Anger burned within every pore in his body like acid, but slowly, reluctantly, Harvath nodded his head.
“Good,” said Lawlor, who turned and walked out of the barn. Waving to get the attention of Deputy MacIntyre, he yelled, “I need one of your men to drive Agent Harvath back to the Secret Service command center at Snow Haven. I have had about all the investigative help from him that I can stand. And, while I’m thinking of it, absolutely no stopping for anything.”

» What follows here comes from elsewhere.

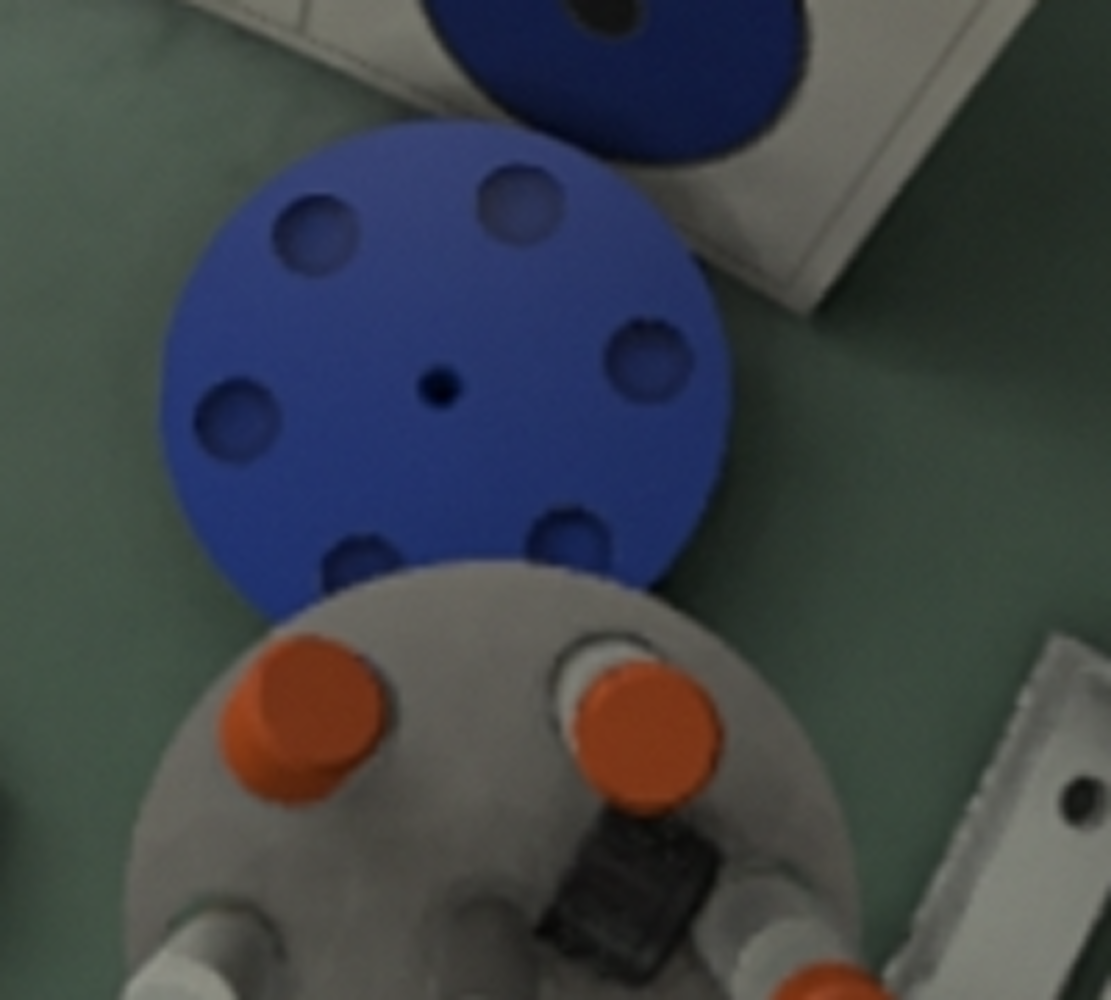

Back in Deer Valley, FBI Agent Zuschnitt, feeling the vibration of his pager, looked at the display and then fished in his pocket for quarters. He could have used his cell phone, but this was yet another call he didn’t want traced back to him.
25
Scot fumed all the way back to the command center. The hypocritical bullshit Lawlor was shoveling was too much. He knew damn well that Lawlor probably bowed, bent, and broke every rule in the book during his search for the people responsible for killing his fellow FBI agents. Nobody blamed him at all, and knowing Lawlor, nobody probably even dared to stand in his way.
In all fairness to Gary, Scot understood that there was a chain of command and a way things needed to be done for the sake of effectiveness. He’d been in the Navy, after all. But, the unassailable fact here was that Scot had lost at least thirty men and the president was missing. No matter what Lawlor said, Scot’s career was in his own hands and the only thing that would turn the tide in his favor was if he stumbled upon something that broke the investigation wide open.
He’d assembled a few clues, but nothing earth-shattering. Lawlor wouldn’t listen to him at this point anyway, so he was back where he’d started—on his own.
Harvath hopped out of Deputy MacIntyre’s Suburban before it had even come to a stop and, flashing his credentials at the gate, was shown through. He made his way to the Winnebago and bounded up the stairs, hoping to find Palmer inside. She was in back, working at the same table Longo had been at earlier.